7. The multi-agent flexible shop floor production scheduling method based on conditional attribution mechanism according to claim 1, characterized in that, The resource agent selects resource actions based on the global state and the local state of the task to be processed, including: The resource agent selects resource rules based on the resource probability distribution output by the resource policy network, and determines the processing resources and processing mode of the task to be processed based on the resource rules; the input of the resource policy network is the global state and the local state. The resource rules include selecting the worker with the shortest current cumulative working time, selecting the worker with the longest current cumulative working time, selecting the worker with the shortest waiting time, selecting the worker with the longest waiting time, selecting the robot with the shortest waiting time, selecting the robot with the longest waiting time, selecting the worker with the shortest current cumulative working time and the robot with the shortest waiting time, selecting the worker with the longest current cumulative working time and the robot with the longest waiting time, selecting the worker with the shortest waiting time and the robot with the shortest waiting time, and selecting the worker with the longest waiting time and the robot with the longest waiting time. The resource strategy network adopts a multilayer perceptron structure.

8. The multi-agent flexible shop floor production scheduling method based on conditional attribution mechanism according to claim 1, characterized in that, When a new job arrives in the workshop or a job is completed, if there are vacant workstations and unassigned jobs at the current moment, then the current moment is the scheduling decision point. At the scheduling decision point, the task agent and resource agent are invoked to select the task to be processed, its processing resources, and processing mode. If the processing resources are idle, the task to be processed will start immediately; otherwise, processing will begin after the processing resources become idle.

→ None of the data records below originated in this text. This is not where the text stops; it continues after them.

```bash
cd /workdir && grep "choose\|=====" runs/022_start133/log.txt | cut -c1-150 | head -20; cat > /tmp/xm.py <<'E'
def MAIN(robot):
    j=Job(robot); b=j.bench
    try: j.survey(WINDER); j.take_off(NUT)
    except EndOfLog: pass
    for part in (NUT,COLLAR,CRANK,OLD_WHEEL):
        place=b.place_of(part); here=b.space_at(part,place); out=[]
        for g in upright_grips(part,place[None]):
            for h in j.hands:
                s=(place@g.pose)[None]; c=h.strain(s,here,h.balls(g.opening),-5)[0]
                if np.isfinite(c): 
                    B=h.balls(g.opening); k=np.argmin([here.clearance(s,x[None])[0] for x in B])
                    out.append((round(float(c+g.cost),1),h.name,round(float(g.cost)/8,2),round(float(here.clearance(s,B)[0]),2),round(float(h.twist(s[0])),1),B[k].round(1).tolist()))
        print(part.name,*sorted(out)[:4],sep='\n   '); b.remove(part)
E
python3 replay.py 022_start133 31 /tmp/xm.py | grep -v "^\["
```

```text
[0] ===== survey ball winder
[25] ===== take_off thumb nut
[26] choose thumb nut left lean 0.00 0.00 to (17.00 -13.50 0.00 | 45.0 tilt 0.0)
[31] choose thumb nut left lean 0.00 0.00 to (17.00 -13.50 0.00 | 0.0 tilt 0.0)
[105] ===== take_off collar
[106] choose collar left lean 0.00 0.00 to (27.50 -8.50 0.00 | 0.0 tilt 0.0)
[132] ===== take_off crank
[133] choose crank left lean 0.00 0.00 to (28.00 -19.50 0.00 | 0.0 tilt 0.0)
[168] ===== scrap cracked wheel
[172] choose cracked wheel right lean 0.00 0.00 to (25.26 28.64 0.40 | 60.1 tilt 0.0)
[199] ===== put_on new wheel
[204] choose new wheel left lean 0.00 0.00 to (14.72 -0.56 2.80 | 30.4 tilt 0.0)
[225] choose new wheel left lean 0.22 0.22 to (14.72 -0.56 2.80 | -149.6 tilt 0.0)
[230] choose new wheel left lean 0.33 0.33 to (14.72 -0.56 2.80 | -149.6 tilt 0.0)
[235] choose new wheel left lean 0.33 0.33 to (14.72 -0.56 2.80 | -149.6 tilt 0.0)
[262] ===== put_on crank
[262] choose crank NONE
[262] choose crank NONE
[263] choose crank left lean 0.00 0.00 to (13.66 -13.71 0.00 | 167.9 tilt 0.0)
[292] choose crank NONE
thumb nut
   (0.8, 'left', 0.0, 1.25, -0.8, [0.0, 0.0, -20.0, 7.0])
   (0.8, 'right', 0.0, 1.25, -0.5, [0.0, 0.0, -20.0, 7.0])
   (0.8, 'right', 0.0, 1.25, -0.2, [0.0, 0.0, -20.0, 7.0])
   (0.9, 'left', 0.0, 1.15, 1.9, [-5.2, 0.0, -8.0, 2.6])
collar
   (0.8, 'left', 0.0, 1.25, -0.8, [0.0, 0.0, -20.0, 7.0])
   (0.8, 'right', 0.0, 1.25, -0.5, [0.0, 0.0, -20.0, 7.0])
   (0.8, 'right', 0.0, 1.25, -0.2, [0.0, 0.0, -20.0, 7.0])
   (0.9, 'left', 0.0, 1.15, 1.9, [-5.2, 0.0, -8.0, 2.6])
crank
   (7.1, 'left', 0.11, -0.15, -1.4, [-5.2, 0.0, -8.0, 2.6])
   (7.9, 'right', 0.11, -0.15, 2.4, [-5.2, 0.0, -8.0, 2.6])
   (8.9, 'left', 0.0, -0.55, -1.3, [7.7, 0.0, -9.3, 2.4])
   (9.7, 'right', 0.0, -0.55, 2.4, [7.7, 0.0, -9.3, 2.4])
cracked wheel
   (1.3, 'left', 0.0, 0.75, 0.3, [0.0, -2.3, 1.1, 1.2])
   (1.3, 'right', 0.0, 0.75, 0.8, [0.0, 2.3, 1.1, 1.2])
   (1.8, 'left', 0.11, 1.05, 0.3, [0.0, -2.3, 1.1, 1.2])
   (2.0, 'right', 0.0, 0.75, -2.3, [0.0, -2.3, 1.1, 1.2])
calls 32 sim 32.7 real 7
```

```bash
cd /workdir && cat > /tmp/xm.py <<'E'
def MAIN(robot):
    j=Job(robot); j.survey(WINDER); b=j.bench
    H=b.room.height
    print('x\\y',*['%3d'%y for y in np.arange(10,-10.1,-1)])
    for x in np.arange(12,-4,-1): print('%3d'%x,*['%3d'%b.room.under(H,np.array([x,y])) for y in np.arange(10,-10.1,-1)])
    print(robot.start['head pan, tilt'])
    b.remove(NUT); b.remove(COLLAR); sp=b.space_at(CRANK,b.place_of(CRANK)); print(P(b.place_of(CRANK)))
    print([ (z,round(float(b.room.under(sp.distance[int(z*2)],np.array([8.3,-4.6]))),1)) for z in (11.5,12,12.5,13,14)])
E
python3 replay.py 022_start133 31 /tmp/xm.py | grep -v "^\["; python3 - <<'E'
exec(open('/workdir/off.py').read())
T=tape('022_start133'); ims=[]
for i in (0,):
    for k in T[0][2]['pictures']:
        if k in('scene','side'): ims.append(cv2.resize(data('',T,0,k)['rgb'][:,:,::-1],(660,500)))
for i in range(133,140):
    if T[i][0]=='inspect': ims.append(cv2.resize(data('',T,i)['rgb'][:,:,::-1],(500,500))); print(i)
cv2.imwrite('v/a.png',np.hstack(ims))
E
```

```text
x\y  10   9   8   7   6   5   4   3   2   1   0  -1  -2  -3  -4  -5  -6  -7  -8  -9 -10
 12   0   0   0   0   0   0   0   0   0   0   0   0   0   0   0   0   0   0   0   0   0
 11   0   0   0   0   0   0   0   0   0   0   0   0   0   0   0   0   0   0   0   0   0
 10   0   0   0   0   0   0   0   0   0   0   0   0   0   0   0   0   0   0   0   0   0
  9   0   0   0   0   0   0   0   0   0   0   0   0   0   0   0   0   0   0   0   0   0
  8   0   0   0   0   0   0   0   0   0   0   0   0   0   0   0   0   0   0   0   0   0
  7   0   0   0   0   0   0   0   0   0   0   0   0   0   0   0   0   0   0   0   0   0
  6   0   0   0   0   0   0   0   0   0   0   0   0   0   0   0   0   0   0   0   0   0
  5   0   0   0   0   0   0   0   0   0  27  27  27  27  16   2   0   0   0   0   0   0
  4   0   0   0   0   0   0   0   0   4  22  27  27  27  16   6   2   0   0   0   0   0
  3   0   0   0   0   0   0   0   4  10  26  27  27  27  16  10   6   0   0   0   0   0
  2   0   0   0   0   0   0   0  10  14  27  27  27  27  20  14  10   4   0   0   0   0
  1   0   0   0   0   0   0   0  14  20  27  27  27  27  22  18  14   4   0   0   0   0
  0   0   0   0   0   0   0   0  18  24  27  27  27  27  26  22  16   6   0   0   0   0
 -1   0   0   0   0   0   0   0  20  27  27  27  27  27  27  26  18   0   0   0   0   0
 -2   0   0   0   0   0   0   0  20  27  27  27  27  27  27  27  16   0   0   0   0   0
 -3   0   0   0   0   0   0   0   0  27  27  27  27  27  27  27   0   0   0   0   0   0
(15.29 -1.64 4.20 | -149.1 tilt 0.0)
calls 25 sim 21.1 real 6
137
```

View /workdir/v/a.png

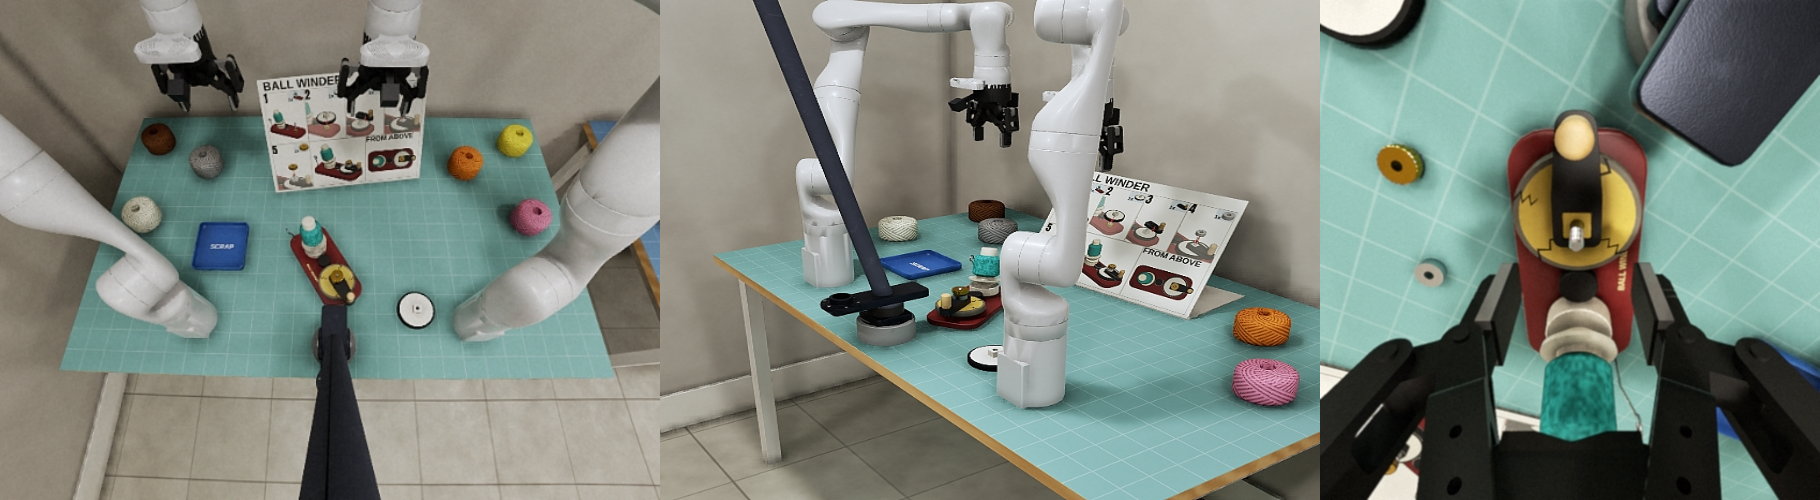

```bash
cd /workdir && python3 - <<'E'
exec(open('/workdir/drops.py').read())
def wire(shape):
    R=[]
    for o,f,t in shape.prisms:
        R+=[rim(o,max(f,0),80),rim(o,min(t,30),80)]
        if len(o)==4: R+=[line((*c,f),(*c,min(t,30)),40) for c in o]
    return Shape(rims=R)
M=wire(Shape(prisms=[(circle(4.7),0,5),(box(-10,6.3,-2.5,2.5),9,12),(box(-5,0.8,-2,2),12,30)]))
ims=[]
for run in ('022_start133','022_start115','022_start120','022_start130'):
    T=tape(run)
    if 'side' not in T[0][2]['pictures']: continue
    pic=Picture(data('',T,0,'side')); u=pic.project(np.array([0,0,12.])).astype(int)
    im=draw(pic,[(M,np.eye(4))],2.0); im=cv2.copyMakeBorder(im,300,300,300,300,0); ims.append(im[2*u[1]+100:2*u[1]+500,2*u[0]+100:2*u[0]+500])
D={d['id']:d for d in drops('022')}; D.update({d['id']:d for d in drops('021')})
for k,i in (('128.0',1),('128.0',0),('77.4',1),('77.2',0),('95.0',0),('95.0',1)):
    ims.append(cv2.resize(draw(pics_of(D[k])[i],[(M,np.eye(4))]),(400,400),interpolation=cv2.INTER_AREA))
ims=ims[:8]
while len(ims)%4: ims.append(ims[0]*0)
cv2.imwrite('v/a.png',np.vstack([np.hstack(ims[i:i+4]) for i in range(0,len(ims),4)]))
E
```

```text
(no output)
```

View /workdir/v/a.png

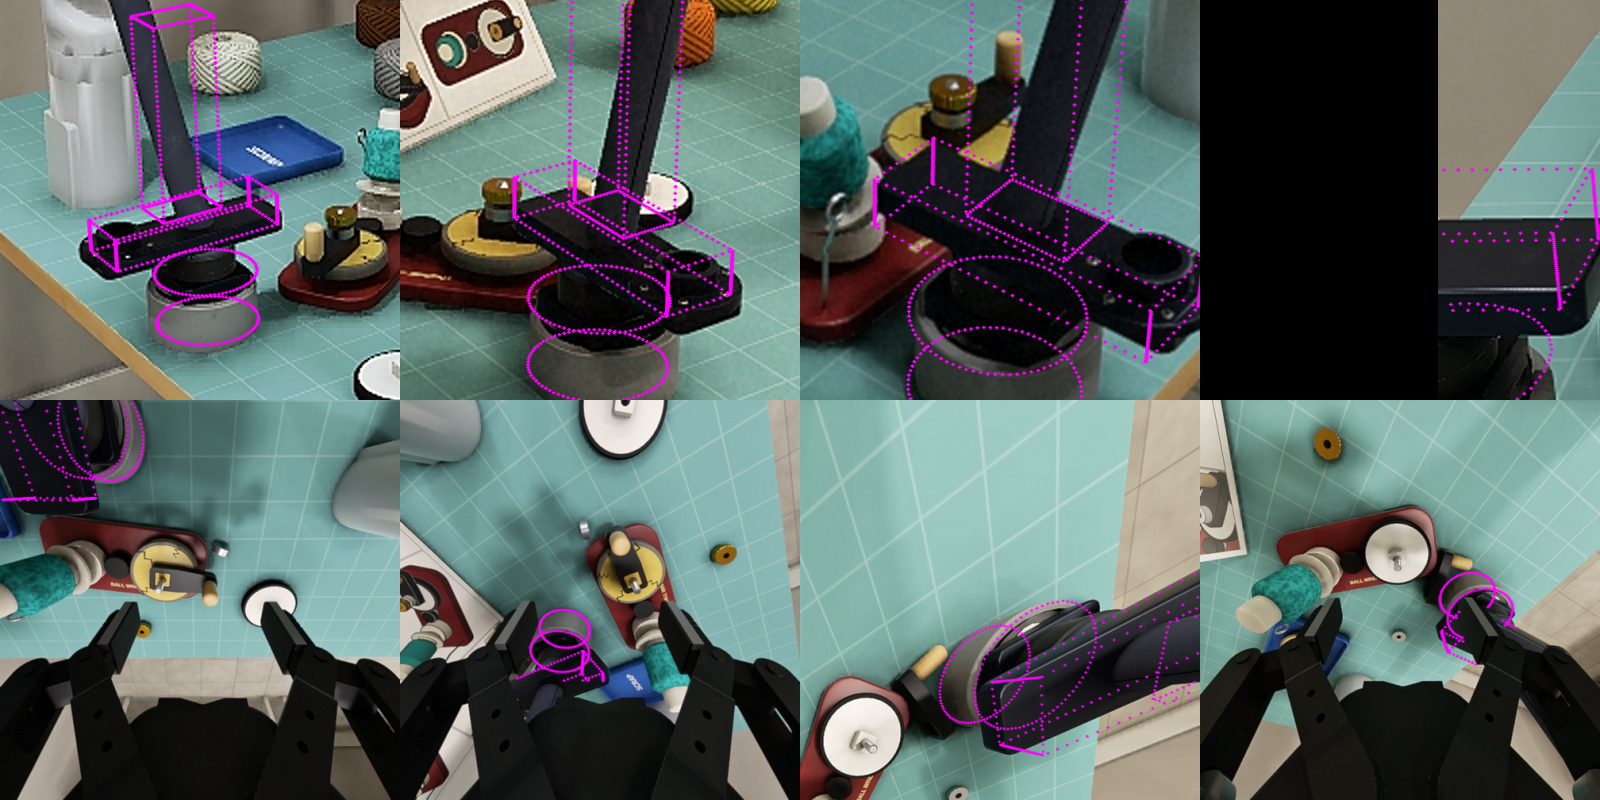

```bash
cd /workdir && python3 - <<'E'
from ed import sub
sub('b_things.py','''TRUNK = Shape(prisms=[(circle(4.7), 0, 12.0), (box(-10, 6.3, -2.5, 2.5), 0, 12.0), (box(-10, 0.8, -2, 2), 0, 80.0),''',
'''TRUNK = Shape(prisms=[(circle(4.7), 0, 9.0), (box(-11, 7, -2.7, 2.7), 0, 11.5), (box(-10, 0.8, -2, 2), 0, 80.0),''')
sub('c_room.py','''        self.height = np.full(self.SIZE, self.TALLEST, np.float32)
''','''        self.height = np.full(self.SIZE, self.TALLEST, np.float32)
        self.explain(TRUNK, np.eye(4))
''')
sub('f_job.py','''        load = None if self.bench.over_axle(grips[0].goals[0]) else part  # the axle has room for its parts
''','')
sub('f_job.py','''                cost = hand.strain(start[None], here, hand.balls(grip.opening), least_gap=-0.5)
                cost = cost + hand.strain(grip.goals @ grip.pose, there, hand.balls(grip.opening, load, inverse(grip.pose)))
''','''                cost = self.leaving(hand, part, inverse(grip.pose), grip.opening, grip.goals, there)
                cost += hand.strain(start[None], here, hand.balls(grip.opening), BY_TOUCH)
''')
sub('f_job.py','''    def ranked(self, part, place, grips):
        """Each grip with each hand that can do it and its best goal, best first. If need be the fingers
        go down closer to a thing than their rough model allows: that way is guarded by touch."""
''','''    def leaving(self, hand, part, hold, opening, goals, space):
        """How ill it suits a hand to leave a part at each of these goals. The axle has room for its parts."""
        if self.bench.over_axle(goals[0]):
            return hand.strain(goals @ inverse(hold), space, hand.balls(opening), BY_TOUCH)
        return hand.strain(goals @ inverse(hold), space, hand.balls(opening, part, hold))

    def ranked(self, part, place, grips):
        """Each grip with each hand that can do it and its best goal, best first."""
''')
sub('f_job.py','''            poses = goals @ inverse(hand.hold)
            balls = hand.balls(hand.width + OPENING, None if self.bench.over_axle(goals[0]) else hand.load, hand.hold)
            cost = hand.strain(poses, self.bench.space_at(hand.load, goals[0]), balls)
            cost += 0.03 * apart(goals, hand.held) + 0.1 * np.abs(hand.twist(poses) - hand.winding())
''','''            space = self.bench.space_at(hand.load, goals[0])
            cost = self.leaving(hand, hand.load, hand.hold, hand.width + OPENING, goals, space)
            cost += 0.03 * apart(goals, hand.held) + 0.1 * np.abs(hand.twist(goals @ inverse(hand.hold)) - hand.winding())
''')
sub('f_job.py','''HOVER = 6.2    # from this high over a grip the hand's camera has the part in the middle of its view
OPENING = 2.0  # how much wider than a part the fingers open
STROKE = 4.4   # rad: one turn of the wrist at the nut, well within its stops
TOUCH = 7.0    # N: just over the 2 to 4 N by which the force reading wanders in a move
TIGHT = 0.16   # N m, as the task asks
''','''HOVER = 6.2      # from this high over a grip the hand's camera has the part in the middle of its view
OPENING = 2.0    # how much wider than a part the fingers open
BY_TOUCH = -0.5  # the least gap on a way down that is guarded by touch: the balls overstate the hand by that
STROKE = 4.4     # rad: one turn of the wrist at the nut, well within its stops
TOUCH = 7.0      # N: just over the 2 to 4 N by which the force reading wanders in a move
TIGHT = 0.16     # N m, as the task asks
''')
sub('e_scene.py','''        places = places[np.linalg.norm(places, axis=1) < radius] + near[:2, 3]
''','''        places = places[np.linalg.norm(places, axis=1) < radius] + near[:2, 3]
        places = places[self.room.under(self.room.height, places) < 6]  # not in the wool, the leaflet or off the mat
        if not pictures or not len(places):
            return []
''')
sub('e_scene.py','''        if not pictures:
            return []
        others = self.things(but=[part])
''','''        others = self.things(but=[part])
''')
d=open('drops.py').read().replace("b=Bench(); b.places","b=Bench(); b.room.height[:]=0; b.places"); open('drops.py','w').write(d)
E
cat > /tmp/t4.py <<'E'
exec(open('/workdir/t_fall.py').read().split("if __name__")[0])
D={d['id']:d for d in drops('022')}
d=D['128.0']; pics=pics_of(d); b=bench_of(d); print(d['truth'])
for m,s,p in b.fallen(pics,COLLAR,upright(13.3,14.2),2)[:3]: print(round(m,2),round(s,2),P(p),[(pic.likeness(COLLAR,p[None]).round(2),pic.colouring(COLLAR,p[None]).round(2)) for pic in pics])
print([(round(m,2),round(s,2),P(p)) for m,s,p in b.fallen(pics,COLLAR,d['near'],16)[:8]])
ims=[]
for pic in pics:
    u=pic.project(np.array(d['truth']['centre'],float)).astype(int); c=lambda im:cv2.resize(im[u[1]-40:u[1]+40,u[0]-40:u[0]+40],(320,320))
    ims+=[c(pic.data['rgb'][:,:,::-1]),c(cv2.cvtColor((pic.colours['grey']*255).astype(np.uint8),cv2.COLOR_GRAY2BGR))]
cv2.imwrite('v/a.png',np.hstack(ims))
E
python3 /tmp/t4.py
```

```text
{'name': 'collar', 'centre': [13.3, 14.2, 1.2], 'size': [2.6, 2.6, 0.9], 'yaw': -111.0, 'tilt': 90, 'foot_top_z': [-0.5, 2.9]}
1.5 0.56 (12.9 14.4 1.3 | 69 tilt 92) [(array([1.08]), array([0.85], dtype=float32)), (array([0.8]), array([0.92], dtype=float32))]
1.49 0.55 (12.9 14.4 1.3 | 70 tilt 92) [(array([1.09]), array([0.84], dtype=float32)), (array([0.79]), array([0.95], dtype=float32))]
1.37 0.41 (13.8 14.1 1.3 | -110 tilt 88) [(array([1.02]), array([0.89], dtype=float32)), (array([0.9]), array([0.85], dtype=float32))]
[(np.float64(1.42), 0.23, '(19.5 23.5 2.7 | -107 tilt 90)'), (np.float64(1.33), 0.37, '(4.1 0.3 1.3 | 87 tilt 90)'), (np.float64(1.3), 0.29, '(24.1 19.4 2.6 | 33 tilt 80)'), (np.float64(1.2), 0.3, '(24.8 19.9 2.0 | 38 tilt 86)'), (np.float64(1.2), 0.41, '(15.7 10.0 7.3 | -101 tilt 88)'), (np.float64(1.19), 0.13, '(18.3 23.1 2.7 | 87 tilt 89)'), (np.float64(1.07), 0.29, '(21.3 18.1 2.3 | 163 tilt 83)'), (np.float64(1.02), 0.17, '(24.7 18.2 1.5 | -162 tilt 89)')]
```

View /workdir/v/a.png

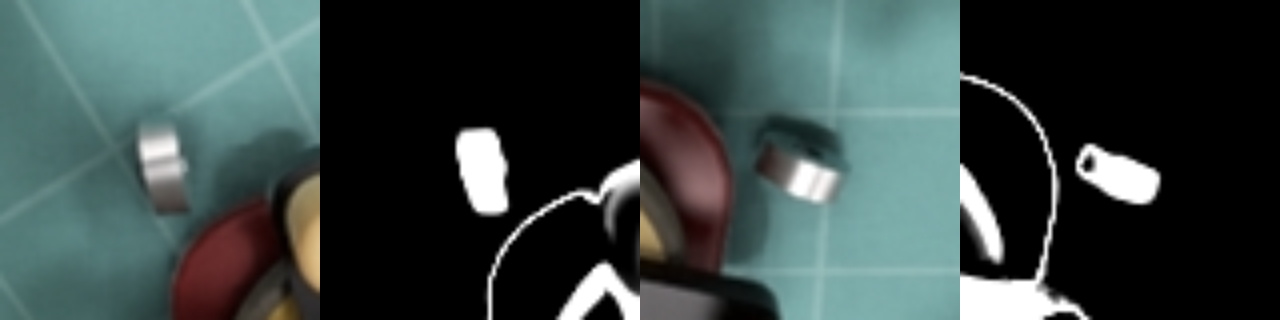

9. A multi-agent flexible workshop production scheduling system based on conditional attribution mechanism, characterized in that, It includes an environmental interaction layer and an agent decision-making layer; The environment interaction layer is used to maintain the global state of the workshop and the local state of the operations to be processed; The intelligent agent decision layer is used to establish operation intelligent agents and resource intelligent agents for flexible workshop production scheduling. The operation intelligent agent selects operation actions based on the global state of the workshop. The operation actions include selecting the operation to be processed from the set of unassigned operations. The resource intelligent agent selects resource actions based on the global state and the local state of the operation to be processed. The resource actions include selecting the processing resources and processing mode of the operation to be processed. In the policy update phase of the agents, a proximal policy optimization method is used to update the policy network corresponding to each agent. The outputs of the job-side conditional expectation mapping network and the resource-side conditional expectation mapping network are used to calculate the individual attribution advantages of the job agent and the resource agent, respectively. The job-side conditional expectation mapping network is used to calculate the average expected return of all possible job actions under fixed resource action conditions. The resource-side conditional expectation mapping network is used to calculate the average expected return of all possible resource actions under fixed job action conditions. The flexible workshop performs processing operations based on the tasks to be processed, their processing resources, and processing modes.

10. A computer program product, comprising a computer program, characterized in that, When the computer program is executed by the processor, it implements the multi-agent flexible workshop production scheduling method based on conditional attribution mechanism according to any one of claims 1-8.